Third-year English student Megan Hullander and fourth-year geography/environmental studies student Angela Simmons co-founded Dude Ranch Dressing, a vegan ranch recipe which they will officially debut their vegan ranch at a release party Jan. 17. (Ken Shin/Daily Bruin staff)

By Brooke Cuzick

Jan. 8, 2019 10:24 p.m.

A blink-182 album inspired the name of the student-run company Dude Ranch Dressing.

The brand will make its official debut Jan. 17 at a release party in a Westwood apartment. Co-founder Megan Hullander, a third-year English student, said although she is not vegan, her love for the environment and interest in vegan lifestyles led her and co-founder Angela Simmons to make a vegan ranch recipe – currently Dude Ranch’s only product.

“We tried to make it as Earth-friendly as possible and as healthy as we possibly could, and get all the ingredients while still maintaining the taste,” Hullander said. “We started out making recipes that we found, and then just replaced ingredients to use ones that were either more sustainable, or added things we thought would be good for flavor.”

Simmons, a fourth-year geography/environmental studies student, said she used her knowledge from her classes to contribute to the sustainable goal of Dude Ranch. The drought in California is a major issue, Simmons said, and the brand tries to avoid contributing to it by cutting dairy out of the recipe, because of the vast amount of water it takes to raise dairy cows. It takes up to 2,000 gallons per gallon of milk produced to raise dairy cows, according to a Natural News article.

The co-founders said they paid close attention to the carbon footprint of their ingredients when formulating their recipe. One way Dude Ranch emphasizes sustainability is by avoiding the use of almond milk, which also takes a lot of water to produce. Instead, they said they use products that require less water consumption.

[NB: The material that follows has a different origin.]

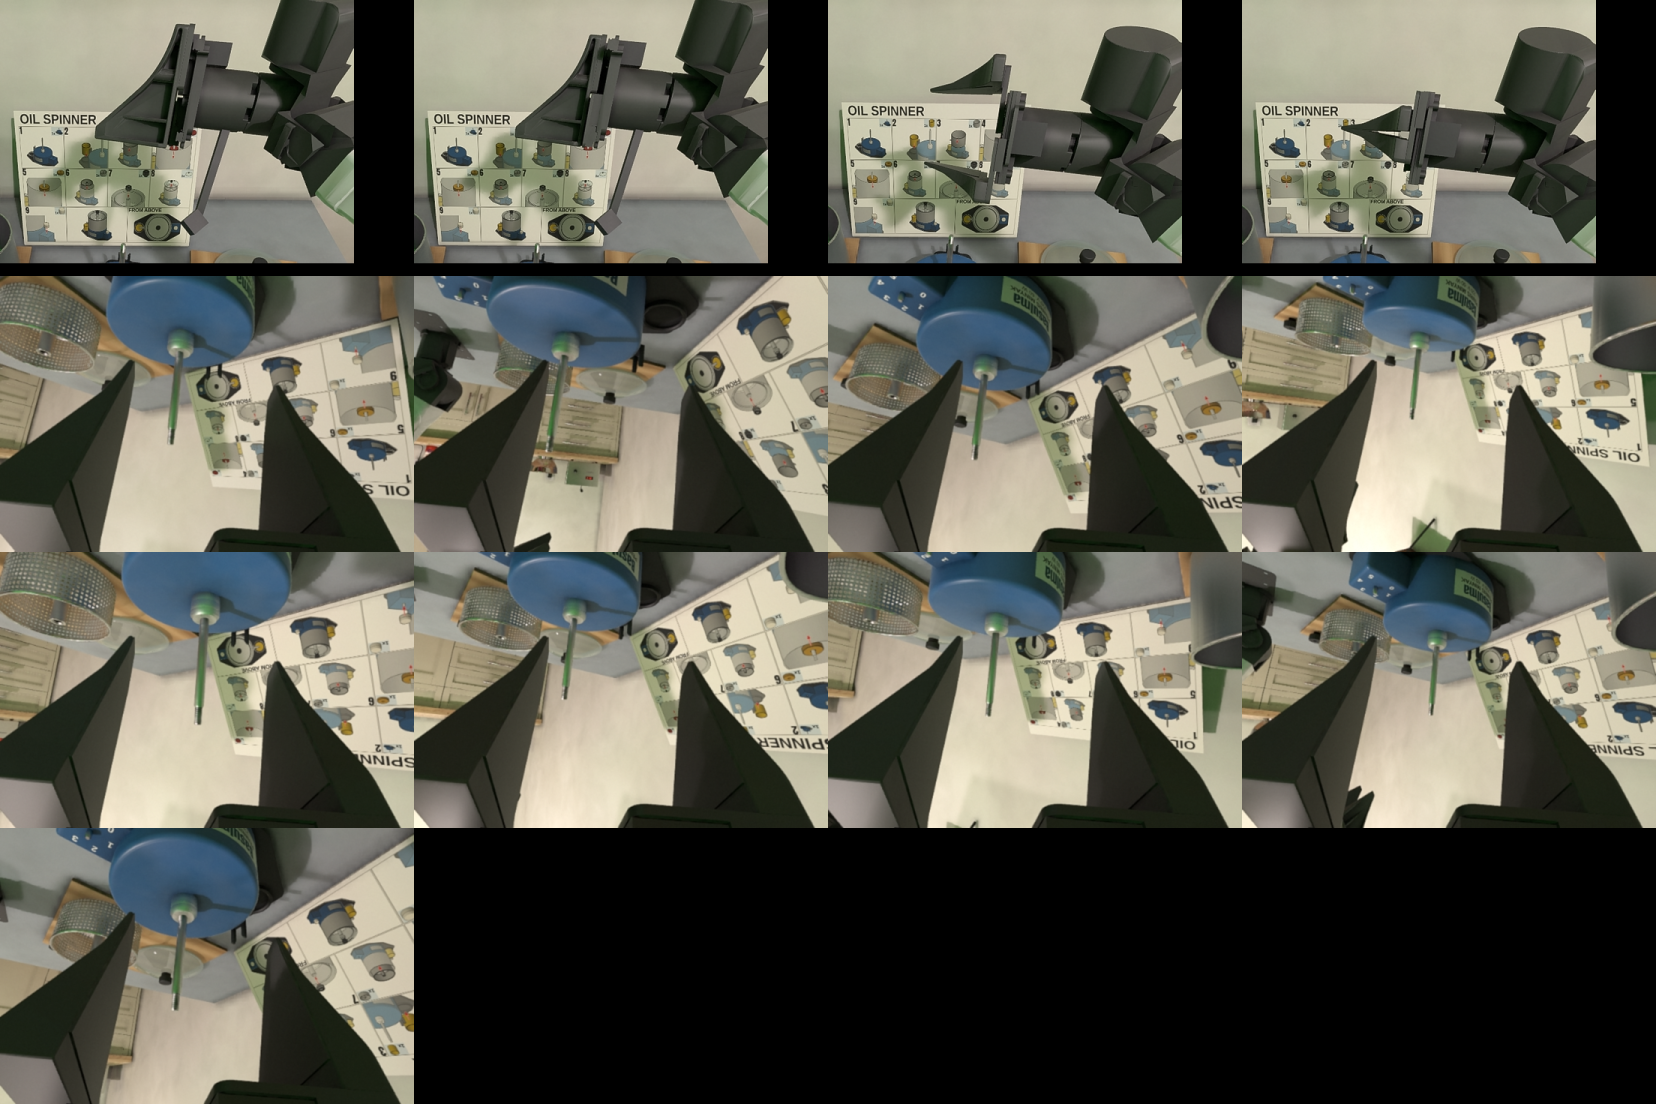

According to a New York Times article, it takes about 15.3 gallons of water to harvest only 16 almonds, and it would take even more water to grow enough almonds for a gallon of almond milk. Simmons and Hullander also avoid excess by using glass mason jars for packaging – selling each for $6 – and painting their logo on the jars instead of using labels.

“I think it is the sustainability that makes it important,” Hullander said. “Because even if things are vegan, they’re generally thought to be better for the environment, but there’s a lot more to it than that.”

Despite being a complete ranch fiend, Simmons said she had no idea what the classic dressing was composed of before starting the company. When she and Hullander began researching recipes, Simmons said they noticed they could switch heavy dairy products – such as mayonnaise and buttermilk, which are typically found in ranch – with alternatives such as vegan mayonnaise or soaked cashews, which demand less water when used on a smaller production scale. They merged vegan recipes they found online with their own taste preferences, adding components such as hints of parsley, dill, fresh garlic cloves and other spices.
Hullander and Simmons switched dairy products like mayonnaise with their vegan counterparts, which require less water to produce. (Ken Shin/Daily Bruin staff)

“It’s pretty packed with flavor but it’s not overwhelming,” Simmons said. “So it’s a really good balance between this crazy flavor, (but) you can enjoy carrots, or pita bread, or whatever you want to put your ranch on, and it doesn’t take away from the flavor of the food.”

Colin Tandy, a third-year English student who is friends with Simmons and Hullander, said he was able to test early batches of the product. The ranch’s zesty flavor makes it taste homemade and less processed than a brand you might buy in a grocery store, Tandy said.

“It’s cool knowing when it’s not a bunch of weird chemicals in your food,” Tandy said. “It’s like certain basic vegetables, spices and items that you know that you can taste for yourself.”

Hullander and Simmons are still in the early processes of building their company, but they are optimistic about their plans for the future. They hope to expand their product range, Simmons said, such as by creating a buffalo flavor titled “Mark Ruffalo.” While continuing to grow their budding company, they said Dude Ranch hopes to stay committed to spreading awareness for sustainability and giving people following plant-based diets access to ranch dressing.

“We’re more focused on bettering not just the environment, but people in general, and making people laugh,” Simmons said. “It’s a little bit more of a passion project, and just two well-intentioned kids trying to have a good time.”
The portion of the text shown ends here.